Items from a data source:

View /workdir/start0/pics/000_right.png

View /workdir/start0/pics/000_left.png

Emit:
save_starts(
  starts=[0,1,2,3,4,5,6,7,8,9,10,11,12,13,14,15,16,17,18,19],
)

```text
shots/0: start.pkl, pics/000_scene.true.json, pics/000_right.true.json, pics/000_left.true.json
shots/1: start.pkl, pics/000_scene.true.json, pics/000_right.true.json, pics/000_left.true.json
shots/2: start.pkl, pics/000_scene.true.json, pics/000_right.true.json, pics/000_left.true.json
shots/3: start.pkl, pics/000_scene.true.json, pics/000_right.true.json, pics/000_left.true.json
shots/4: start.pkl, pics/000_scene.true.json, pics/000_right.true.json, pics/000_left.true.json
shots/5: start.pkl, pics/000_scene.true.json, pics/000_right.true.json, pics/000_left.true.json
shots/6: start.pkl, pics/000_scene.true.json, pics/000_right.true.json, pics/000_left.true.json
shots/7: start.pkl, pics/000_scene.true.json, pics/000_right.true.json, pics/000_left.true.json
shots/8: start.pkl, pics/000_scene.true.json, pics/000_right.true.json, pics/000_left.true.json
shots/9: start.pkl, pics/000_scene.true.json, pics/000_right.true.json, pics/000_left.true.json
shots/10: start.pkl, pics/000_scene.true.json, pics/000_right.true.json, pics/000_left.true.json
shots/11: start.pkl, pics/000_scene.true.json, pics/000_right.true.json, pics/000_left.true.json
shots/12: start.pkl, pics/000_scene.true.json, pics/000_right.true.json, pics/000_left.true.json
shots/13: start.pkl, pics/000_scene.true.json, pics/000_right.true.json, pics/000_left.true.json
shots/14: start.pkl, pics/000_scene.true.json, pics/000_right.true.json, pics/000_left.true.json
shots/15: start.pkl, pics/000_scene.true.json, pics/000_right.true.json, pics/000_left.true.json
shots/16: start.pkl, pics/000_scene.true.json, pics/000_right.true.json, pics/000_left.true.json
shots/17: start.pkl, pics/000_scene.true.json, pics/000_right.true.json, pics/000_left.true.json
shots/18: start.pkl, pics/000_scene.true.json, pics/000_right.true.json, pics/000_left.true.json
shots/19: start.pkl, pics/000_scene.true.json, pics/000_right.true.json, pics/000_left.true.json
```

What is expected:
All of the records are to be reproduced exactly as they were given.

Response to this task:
View /workdir/start0/pics/000_right.png

View /workdir/start0/pics/000_left.png

Emit:
save_starts(
  starts=[0,1,2,3,4,5,6,7,8,9,10,11,12,13,14,15,16,17,18,19],
)

```text
shots/0: start.pkl, pics/000_scene.true.json, pics/000_right.true.json, pics/000_left.true.json
shots/1: start.pkl, pics/000_scene.true.json, pics/000_right.true.json, pics/000_left.true.json
shots/2: start.pkl, pics/000_scene.true.json, pics/000_right.true.json, pics/000_left.true.json
shots/3: start.pkl, pics/000_scene.true.json, pics/000_right.true.json, pics/000_left.true.json
shots/4: start.pkl, pics/000_scene.true.json, pics/000_right.true.json, pics/000_left.true.json
shots/5: start.pkl, pics/000_scene.true.json, pics/000_right.true.json, pics/000_left.true.json
shots/6: start.pkl, pics/000_scene.true.json, pics/000_right.true.json, pics/000_left.true.json
shots/7: start.pkl, pics/000_scene.true.json, pics/000_right.true.json, pics/000_left.true.json
shots/8: start.pkl, pics/000_scene.true.json, pics/000_right.true.json, pics/000_left.true.json
shots/9: start.pkl, pics/000_scene.true.json, pics/000_right.true.json, pics/000_left.true.json
shots/10: start.pkl, pics/000_scene.true.json, pics/000_right.true.json, pics/000_left.true.json
shots/11: start.pkl, pics/000_scene.true.json, pics/000_right.true.json, pics/000_left.true.json
shots/12: start.pkl, pics/000_scene.true.json, pics/000_right.true.json, pics/000_left.true.json
shots/13: start.pkl, pics/000_scene.true.json, pics/000_right.true.json, pics/000_left.true.json
shots/14: start.pkl, pics/000_scene.true.json, pics/000_right.true.json, pics/000_left.true.json
shots/15: start.pkl, pics/000_scene.true.json, pics/000_right.true.json, pics/000_left.true.json
shots/16: start.pkl, pics/000_scene.true.json, pics/000_right.true.json, pics/000_left.true.json
shots/17: start.pkl, pics/000_scene.true.json, pics/000_right.true.json, pics/000_left.true.json
shots/18: start.pkl, pics/000_scene.true.json, pics/000_right.true.json, pics/000_left.true.json
shots/19: start.pkl, pics/000_scene.true.json, pics/000_right.true.json, pics/000_left.true.json
```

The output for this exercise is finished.